As George W. Bush has cast the battle as a war against terrorism wherever it may be, Wolfowitz and others have reportedly argued that this approach necessitates taking the fight not just to Iraq but to Syria and Lebanon--which would please the Israelis to no end.


February 12, 2002

In a meeting with U.S. Undersecretary of State John Bolton yesterday, Sharon said that Israel was concerned about the security threat posed by Iran, and stressed that it was important to deal with Iran even while American attention was focused on Iraq.

Bolton said in meetings with Israeli officials that he had no doubt America would attack Iraq, and that it would be necessary thereafter to deal with threats from Syria, Iran and North Korea.


February 25, 2002

After Saddam Hussein is ousted, United States foreign policy plans call for regime change in Iran, Libya and Syria, reports World Tribune.com.

Intensifying concerns of Arab leaders who feel caught between a rock and a hard place over the issue of war against Iraq, a U.S. official told Arab journalists the tactic would differ for each country, but the end result would be the same – democracy throughout the Arab world.

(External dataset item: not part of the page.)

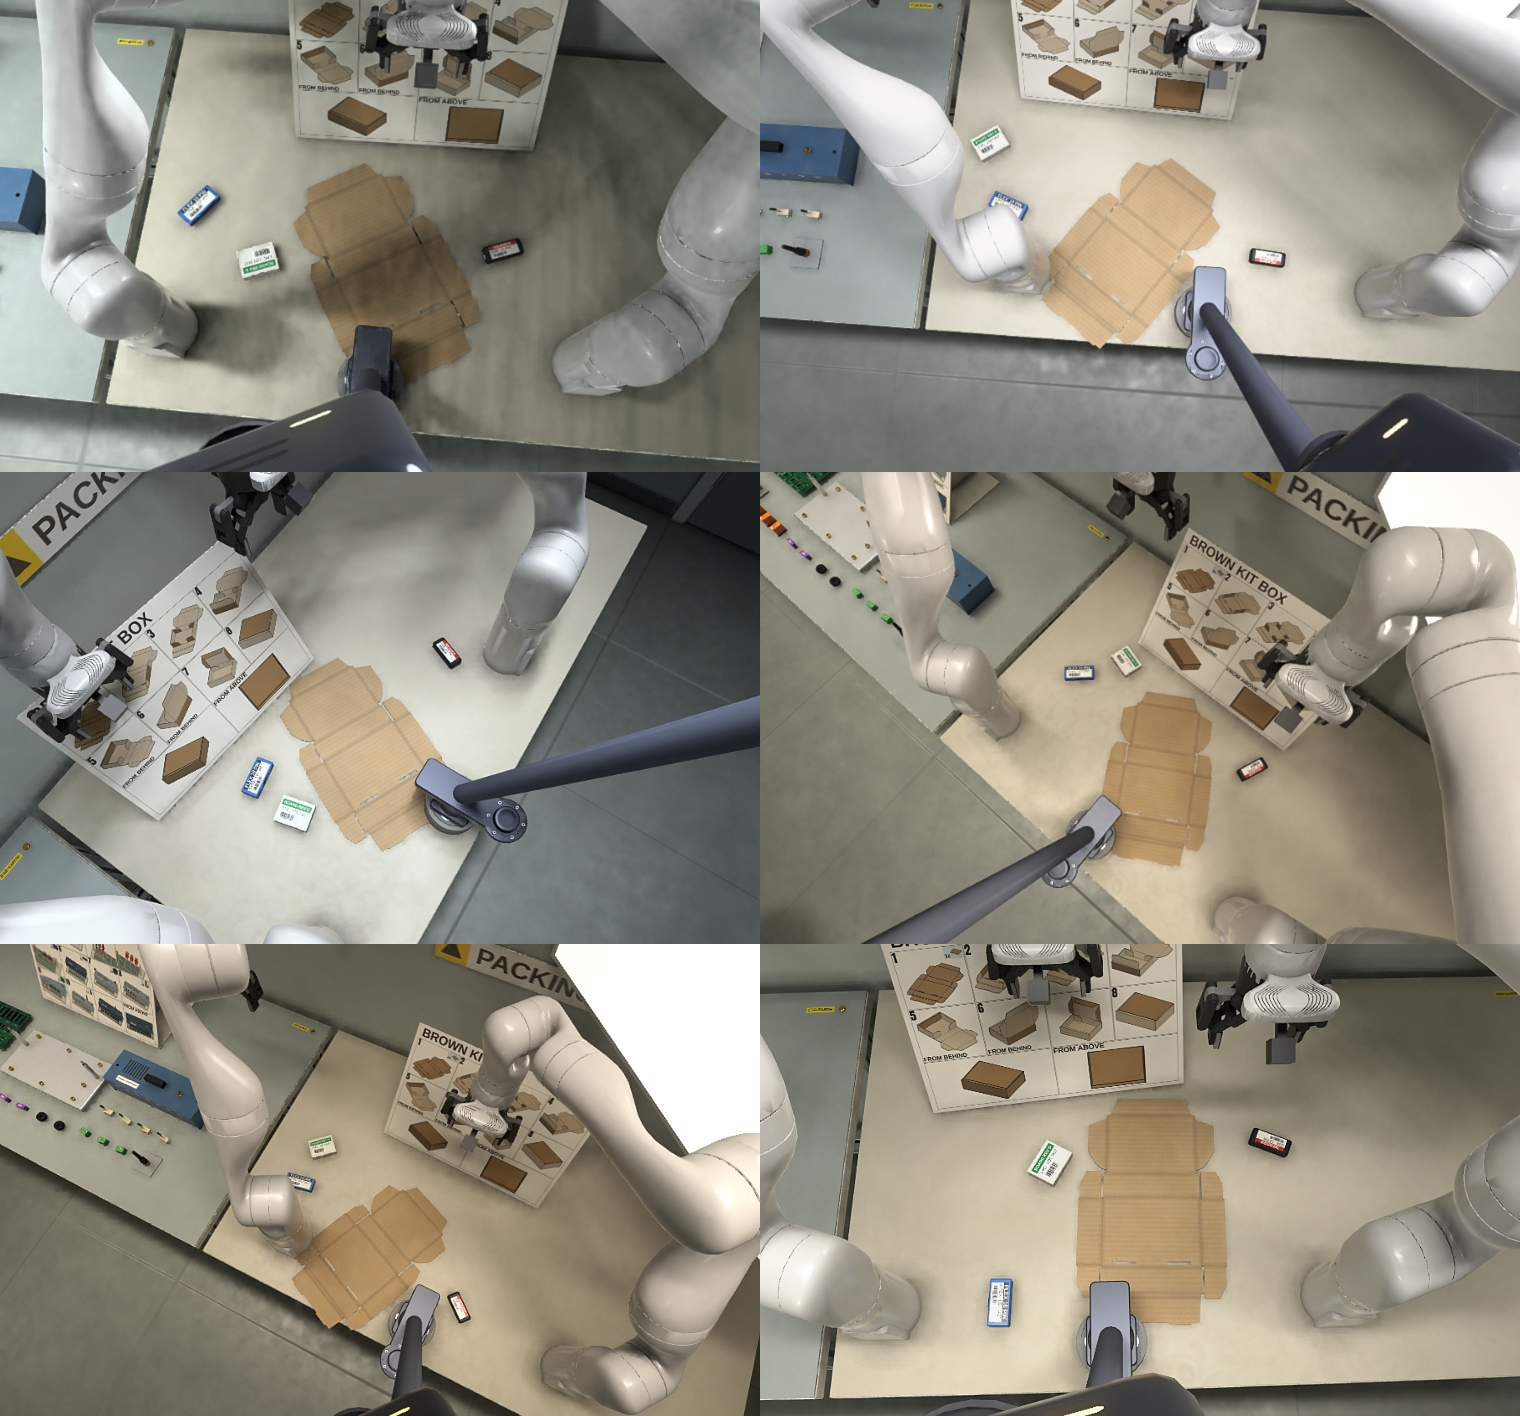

"Change is needed in all those three countries, and a few others besides," Richard Perle told the London-based author and analyst Amir Taheri.



September 2002

Norman Podhoretz in Commentary:
The regimes that richly deserve to be overthrown and replaced are not confined to the three singled-out members of the axis of evil. At a minimum, the axis should extend to Syria and Lebanon and Libya, as well as "friends" of America like the Saudi royal family and Egypt's Hosni Mubarak, along with the Palestinian Authority, whether headed by Ararat or one of his henchmen.


February 10, 2003

It is understandable that people in positions like Feith's and Cambone's have to speak very carefully. One can, however, get a sense from other sources of at least one version of a remade Middle East. Lately, Washington hawk-watchers have been passing around a document called "A Clean Break: A New Strategy for Securing the Realm," which was written in 1996, by an eight-member committee, as advice for Benjamin Netanyahu, the newly elected Israeli Prime Minister. The head of the committee was Richard Perle, who is probably Washington's leading vocal advocate of regime change in Iraq; another committee member was Douglas Feith. The title refers to a foreign policy for Israel that would deëmphasize the peace process between the Israelis and the Palestinians and move "to a traditional concept of strategy based on balance of power."


February 20, 2003

In the eyes of the prime minister, the war in Iraq is an opportunity to change the balance of power in the area. Sharon proposes a division of labor: Israel will take care of Arafat. America will smash the sources of Arab power: terrorism, missiles and weapons of mass destruction. Sharon reminds U.S. visitors that a victory in Iraq won't solve all the problems in the region and that Syria, Libya and Iran have to be dealt with. This week, Undersecretary of State John Bolton visited Jerusalem. He's an administration hawk. There was no sign of any difference of views in the conversations he had with his Jerusalem hosts.


April 3, 2003

In the address to a group of college students, Woolsey described the Cold War as the third world war and said "This fourth world war, I think, will last considerably longer than either World Wars I or II did for us. Hopefully not the full four-plus decades of the Cold War."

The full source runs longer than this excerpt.